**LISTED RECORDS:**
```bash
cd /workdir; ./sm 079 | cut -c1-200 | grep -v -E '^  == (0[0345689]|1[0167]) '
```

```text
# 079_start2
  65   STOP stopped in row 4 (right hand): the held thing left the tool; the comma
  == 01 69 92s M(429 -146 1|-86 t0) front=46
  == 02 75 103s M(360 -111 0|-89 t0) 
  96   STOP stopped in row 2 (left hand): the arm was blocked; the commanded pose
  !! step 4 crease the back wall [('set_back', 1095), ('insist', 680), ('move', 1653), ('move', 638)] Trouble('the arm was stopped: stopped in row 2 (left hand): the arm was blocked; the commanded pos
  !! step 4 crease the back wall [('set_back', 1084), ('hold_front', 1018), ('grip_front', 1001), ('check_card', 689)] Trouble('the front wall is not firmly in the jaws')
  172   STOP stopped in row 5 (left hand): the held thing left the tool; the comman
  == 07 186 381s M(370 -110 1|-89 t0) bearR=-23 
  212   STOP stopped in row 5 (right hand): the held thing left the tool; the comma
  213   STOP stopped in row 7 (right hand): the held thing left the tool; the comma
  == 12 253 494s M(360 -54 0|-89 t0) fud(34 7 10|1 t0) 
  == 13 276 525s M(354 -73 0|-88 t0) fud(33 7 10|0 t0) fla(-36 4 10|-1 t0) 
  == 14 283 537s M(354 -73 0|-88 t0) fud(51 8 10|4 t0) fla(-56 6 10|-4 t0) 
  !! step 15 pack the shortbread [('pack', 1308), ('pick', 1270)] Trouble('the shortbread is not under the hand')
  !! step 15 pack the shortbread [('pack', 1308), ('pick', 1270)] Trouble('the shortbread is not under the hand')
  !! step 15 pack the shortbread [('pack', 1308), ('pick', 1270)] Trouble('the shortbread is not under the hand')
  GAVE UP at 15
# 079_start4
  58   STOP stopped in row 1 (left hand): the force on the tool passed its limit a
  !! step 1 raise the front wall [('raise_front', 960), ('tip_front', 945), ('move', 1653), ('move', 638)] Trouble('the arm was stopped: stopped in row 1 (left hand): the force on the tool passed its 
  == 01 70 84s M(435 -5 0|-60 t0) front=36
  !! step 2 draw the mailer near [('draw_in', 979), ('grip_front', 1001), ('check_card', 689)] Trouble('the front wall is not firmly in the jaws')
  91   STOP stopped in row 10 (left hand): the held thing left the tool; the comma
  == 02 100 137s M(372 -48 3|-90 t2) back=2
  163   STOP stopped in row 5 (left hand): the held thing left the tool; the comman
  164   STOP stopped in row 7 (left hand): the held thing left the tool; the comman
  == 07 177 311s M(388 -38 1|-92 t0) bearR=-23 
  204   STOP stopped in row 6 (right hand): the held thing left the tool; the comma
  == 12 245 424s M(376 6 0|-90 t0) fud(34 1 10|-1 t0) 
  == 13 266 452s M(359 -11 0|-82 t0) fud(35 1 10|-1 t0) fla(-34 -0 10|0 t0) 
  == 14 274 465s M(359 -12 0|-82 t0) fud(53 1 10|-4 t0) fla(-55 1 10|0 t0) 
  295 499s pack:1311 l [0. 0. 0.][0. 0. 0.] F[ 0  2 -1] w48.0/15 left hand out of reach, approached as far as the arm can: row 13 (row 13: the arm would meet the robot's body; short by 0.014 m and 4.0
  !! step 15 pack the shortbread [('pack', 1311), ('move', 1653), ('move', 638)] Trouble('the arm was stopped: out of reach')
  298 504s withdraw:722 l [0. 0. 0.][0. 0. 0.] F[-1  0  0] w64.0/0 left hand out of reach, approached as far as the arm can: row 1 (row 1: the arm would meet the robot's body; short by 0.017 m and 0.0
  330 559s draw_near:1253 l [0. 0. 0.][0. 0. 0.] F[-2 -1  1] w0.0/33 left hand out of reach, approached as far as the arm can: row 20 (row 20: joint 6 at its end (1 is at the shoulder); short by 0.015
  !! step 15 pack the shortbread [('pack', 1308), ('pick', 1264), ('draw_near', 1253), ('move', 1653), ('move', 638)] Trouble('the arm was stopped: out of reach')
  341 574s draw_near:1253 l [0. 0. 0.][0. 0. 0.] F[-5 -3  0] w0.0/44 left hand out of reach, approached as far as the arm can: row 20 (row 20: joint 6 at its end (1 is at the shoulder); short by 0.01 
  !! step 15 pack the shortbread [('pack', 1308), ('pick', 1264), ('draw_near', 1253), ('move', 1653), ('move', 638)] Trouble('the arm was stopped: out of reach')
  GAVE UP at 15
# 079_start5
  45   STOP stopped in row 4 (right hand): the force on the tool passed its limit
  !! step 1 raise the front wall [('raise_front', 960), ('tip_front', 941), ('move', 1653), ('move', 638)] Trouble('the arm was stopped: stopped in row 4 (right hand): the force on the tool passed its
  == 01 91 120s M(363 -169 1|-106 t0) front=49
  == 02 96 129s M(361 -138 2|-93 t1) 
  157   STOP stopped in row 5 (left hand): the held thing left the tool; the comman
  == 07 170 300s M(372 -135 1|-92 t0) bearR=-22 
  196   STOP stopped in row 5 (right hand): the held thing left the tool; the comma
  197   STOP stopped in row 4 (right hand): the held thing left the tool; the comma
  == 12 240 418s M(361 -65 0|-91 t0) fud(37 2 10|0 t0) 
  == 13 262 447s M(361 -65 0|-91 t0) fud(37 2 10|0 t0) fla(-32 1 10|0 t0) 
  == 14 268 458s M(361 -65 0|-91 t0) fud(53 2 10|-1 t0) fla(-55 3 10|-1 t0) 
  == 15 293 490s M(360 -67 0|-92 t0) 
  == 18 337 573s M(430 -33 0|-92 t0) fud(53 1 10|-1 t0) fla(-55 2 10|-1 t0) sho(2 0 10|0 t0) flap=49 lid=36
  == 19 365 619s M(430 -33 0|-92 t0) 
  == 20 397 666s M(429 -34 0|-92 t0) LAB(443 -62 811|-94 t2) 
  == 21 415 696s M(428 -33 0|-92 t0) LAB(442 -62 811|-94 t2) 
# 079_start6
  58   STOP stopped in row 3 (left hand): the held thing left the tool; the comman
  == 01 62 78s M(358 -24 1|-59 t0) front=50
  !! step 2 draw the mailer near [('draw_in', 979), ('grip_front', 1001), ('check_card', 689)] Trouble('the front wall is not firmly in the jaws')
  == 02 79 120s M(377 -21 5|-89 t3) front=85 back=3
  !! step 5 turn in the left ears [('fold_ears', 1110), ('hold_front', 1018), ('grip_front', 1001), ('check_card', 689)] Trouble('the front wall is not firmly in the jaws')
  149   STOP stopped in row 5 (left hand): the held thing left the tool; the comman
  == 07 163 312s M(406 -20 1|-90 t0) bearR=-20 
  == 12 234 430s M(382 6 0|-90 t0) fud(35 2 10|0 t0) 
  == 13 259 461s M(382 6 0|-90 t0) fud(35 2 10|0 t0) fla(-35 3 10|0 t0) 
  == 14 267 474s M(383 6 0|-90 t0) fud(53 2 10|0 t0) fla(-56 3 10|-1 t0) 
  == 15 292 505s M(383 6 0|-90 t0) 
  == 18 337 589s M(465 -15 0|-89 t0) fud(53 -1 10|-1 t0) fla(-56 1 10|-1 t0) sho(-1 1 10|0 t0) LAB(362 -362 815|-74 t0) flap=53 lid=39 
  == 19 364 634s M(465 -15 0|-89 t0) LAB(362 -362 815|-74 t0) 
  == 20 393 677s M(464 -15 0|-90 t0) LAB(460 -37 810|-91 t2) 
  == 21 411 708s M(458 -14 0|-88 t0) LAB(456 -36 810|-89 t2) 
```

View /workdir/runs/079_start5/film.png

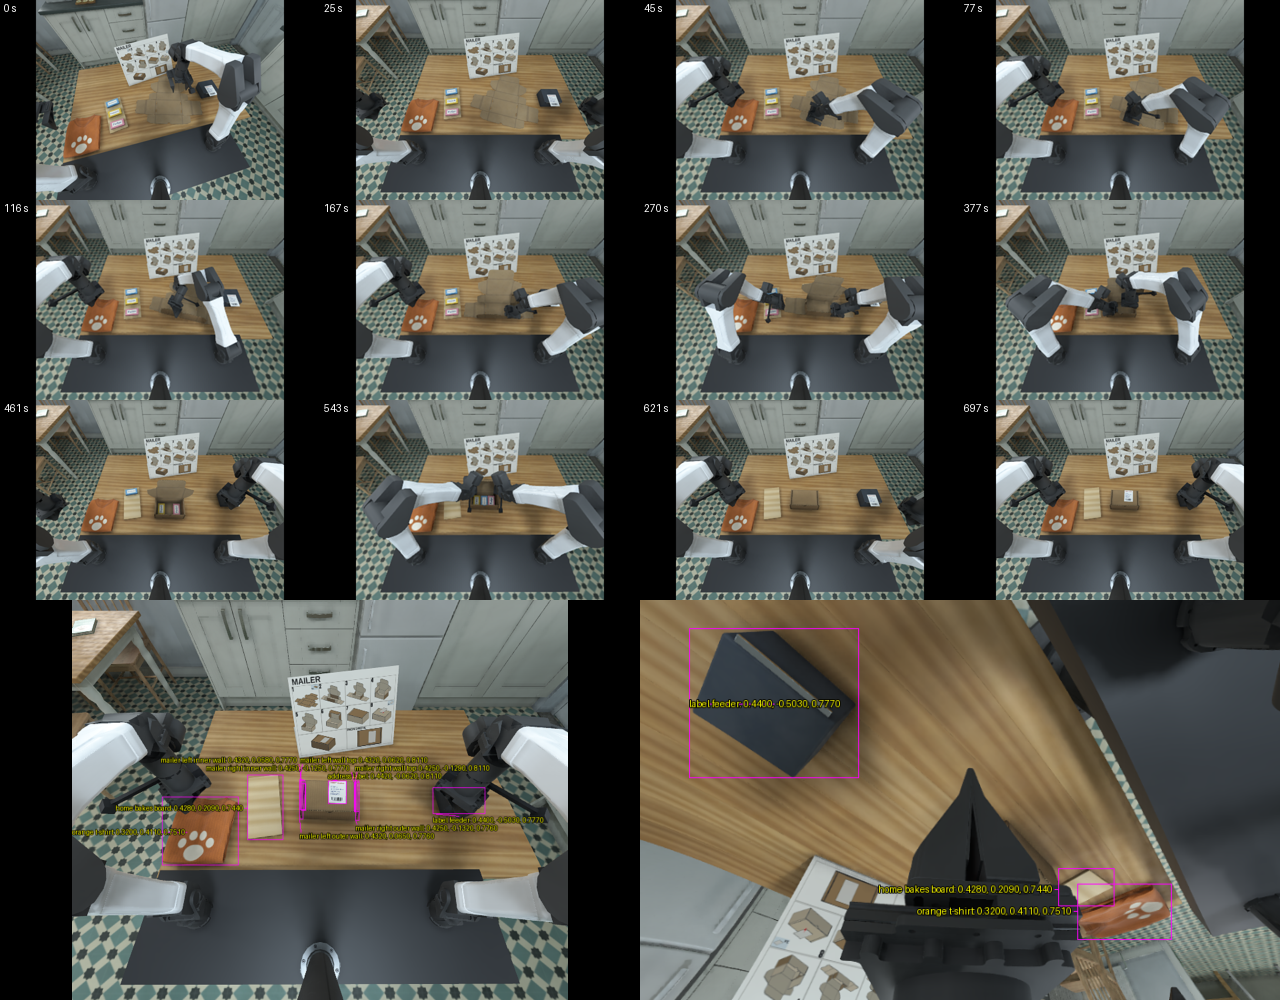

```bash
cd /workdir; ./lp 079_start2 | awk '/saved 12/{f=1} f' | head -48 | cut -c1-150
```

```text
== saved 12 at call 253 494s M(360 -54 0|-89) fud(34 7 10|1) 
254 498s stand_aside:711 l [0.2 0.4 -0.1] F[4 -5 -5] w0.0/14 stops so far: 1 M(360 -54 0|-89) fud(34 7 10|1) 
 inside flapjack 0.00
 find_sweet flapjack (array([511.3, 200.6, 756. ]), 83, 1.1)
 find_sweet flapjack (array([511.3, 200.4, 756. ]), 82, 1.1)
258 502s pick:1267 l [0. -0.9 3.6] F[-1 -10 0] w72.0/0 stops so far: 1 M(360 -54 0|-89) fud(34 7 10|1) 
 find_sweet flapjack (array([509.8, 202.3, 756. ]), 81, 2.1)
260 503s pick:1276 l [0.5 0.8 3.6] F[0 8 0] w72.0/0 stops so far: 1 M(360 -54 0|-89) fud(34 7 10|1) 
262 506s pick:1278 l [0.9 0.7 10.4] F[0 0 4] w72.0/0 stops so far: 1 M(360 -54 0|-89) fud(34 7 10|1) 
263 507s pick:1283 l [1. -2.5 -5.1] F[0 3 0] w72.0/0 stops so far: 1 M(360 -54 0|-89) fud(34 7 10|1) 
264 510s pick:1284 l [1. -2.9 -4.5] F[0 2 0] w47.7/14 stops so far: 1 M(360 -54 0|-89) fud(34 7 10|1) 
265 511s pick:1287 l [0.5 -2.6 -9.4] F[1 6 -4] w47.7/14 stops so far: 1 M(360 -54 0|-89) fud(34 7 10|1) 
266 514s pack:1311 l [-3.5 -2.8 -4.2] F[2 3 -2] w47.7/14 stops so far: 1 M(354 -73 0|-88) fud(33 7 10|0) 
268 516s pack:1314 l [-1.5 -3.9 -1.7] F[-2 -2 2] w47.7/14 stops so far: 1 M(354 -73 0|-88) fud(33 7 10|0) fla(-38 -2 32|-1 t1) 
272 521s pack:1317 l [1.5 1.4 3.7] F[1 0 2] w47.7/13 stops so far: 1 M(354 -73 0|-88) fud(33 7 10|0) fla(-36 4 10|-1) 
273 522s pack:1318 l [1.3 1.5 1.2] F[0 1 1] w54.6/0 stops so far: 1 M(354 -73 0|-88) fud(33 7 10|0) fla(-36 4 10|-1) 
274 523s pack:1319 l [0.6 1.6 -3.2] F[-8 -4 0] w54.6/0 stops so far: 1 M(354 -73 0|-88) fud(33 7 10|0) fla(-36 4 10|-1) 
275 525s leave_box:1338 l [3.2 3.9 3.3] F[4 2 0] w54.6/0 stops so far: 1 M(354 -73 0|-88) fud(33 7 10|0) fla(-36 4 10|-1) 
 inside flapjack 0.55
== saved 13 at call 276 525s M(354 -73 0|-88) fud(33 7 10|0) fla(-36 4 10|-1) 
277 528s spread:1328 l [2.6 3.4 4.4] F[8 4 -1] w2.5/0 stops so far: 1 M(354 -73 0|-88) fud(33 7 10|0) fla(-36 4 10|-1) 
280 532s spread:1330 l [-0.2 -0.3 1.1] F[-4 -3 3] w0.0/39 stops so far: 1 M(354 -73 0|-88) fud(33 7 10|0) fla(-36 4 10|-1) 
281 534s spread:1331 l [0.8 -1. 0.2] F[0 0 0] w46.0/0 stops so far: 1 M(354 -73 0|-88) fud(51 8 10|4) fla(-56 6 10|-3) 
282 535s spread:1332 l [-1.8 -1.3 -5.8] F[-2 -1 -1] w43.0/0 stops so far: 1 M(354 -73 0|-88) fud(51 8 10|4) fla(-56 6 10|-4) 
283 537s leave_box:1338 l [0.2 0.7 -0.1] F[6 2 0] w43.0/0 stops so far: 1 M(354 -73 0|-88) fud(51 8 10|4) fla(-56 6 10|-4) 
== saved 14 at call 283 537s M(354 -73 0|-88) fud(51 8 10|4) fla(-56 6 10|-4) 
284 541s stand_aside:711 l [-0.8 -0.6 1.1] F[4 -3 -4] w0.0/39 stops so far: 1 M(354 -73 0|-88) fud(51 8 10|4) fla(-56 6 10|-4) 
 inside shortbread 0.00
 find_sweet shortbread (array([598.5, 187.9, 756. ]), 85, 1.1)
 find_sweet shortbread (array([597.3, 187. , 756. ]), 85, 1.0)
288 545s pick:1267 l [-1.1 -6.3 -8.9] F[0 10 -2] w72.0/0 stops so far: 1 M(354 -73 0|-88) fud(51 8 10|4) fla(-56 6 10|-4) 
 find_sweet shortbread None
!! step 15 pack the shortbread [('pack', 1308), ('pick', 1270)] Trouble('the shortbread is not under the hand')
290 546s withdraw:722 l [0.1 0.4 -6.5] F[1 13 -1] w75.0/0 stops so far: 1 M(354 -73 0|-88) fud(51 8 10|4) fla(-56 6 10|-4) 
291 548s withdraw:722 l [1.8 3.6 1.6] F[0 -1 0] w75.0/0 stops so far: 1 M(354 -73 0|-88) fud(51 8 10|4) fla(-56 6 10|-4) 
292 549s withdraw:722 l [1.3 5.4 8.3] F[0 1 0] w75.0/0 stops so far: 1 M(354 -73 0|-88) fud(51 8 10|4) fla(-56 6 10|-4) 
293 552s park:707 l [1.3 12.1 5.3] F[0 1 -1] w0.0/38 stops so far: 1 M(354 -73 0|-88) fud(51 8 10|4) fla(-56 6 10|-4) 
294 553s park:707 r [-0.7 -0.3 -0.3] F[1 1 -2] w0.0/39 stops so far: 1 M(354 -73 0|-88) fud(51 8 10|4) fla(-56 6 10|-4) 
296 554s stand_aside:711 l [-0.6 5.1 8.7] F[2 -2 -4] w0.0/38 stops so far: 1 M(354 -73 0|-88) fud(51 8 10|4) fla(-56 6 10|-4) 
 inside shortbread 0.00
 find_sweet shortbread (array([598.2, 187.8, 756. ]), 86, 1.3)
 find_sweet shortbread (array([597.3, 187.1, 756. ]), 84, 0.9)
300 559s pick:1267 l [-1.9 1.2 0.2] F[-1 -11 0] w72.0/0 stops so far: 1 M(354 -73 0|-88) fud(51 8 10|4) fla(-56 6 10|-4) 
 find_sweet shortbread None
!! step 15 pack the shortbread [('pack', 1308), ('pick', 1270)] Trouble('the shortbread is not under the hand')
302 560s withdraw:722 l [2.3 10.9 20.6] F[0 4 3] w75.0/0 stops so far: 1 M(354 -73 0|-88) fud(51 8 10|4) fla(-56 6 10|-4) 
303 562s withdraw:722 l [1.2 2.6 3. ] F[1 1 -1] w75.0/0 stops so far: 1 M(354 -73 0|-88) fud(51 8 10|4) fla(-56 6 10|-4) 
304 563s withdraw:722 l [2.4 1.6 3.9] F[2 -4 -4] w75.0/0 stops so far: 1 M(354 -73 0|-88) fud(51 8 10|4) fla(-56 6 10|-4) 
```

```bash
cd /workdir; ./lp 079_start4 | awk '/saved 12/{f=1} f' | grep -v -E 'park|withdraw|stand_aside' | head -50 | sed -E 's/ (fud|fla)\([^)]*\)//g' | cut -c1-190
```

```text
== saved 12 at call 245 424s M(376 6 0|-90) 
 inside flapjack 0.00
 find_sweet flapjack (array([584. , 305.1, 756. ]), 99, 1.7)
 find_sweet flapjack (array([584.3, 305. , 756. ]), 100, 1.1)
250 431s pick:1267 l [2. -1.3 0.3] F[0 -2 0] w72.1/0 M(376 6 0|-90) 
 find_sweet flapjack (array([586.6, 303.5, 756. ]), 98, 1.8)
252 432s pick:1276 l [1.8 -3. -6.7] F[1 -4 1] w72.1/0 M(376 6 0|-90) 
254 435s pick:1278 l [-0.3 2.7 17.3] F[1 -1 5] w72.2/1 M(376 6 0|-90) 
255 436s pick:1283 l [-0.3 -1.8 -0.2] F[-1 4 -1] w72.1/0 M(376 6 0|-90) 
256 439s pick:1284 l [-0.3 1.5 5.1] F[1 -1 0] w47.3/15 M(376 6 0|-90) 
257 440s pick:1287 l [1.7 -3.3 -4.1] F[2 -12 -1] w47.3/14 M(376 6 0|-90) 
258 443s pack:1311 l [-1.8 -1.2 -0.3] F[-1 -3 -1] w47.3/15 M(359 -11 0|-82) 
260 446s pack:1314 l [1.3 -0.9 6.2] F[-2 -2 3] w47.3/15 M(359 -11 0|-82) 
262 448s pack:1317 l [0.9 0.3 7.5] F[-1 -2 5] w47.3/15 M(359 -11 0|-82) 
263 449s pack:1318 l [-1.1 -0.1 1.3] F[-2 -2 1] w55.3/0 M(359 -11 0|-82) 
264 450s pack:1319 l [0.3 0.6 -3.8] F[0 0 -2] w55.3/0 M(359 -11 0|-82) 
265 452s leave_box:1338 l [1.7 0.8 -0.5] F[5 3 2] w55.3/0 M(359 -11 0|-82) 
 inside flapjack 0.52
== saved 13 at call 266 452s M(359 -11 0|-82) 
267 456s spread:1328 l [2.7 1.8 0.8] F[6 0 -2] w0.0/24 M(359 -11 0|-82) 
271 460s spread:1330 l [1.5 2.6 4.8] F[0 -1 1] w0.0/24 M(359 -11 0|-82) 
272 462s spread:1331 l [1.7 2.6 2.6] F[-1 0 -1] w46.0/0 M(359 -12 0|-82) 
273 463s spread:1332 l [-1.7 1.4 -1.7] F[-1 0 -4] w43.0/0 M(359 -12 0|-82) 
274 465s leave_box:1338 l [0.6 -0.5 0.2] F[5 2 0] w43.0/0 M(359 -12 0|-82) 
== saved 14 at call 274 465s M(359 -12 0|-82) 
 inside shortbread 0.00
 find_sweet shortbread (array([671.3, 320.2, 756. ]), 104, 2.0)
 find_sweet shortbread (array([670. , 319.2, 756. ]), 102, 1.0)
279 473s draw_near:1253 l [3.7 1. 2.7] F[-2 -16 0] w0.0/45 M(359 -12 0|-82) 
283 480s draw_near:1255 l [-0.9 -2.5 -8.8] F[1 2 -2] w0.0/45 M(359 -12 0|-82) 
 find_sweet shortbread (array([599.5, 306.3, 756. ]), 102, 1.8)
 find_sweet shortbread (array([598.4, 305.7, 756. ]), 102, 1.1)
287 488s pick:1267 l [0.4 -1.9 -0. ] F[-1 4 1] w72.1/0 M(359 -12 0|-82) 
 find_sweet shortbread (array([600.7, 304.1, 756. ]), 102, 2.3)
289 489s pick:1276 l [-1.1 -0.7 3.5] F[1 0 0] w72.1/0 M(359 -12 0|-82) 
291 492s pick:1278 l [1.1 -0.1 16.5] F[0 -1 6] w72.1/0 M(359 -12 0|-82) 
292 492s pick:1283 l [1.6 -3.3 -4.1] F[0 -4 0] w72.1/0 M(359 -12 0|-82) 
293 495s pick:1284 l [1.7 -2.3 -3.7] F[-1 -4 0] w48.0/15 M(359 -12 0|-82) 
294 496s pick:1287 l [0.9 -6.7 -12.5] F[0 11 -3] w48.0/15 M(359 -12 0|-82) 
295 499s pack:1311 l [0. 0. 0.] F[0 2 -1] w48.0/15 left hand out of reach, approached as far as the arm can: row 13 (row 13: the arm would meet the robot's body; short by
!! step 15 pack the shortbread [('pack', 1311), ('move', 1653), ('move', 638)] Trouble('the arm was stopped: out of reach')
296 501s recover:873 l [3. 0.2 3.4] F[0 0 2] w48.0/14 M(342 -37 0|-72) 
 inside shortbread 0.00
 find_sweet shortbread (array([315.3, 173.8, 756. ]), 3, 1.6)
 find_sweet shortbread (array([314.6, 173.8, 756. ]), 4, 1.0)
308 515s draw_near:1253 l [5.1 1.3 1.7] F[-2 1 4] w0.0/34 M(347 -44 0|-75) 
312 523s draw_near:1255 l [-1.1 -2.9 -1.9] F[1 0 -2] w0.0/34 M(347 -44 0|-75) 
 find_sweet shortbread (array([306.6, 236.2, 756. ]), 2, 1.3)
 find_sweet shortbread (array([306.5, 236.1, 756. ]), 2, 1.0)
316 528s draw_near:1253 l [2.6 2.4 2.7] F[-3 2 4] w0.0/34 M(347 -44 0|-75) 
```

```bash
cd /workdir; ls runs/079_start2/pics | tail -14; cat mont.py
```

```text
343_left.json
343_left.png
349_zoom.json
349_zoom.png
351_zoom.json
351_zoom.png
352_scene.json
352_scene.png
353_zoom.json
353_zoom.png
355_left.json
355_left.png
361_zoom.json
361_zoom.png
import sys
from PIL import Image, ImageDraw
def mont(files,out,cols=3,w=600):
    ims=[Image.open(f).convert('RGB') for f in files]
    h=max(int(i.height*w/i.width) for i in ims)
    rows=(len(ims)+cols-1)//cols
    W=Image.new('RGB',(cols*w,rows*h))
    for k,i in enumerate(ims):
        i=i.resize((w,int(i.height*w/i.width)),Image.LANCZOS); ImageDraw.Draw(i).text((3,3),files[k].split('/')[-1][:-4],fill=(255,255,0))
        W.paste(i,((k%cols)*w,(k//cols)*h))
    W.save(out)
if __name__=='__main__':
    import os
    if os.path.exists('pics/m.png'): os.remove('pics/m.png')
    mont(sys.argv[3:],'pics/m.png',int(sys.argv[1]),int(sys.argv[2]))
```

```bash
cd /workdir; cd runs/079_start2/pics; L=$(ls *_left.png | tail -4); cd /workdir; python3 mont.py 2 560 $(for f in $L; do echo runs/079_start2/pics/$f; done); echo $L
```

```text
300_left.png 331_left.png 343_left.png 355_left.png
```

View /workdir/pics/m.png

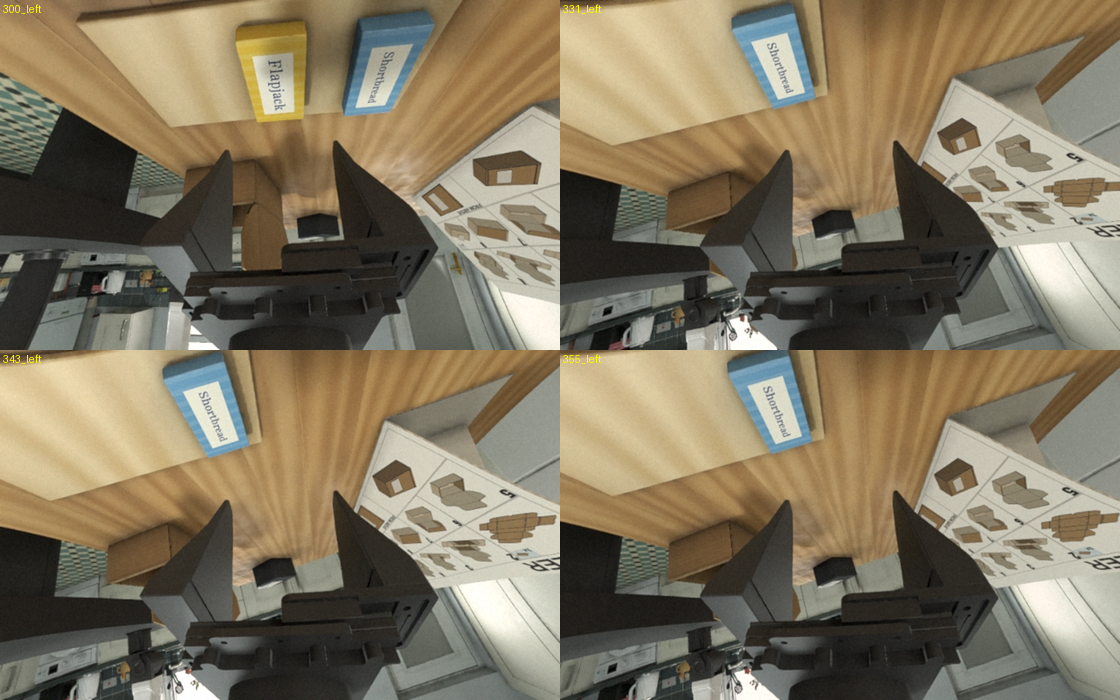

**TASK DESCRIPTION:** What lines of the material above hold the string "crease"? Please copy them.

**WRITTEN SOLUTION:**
  !! step 4 crease the back wall [('set_back', 1095), ('insist', 680), ('move', 1653), ('move', 638)] Trouble('the arm was stopped: stopped in row 2 (left hand): the arm was blocked; the commanded pos
  !! step 4 crease the back wall [('set_back', 1084), ('hold_front', 1018), ('grip_front', 1001), ('check_card', 689)] Trouble('the front wall is not firmly in the jaws')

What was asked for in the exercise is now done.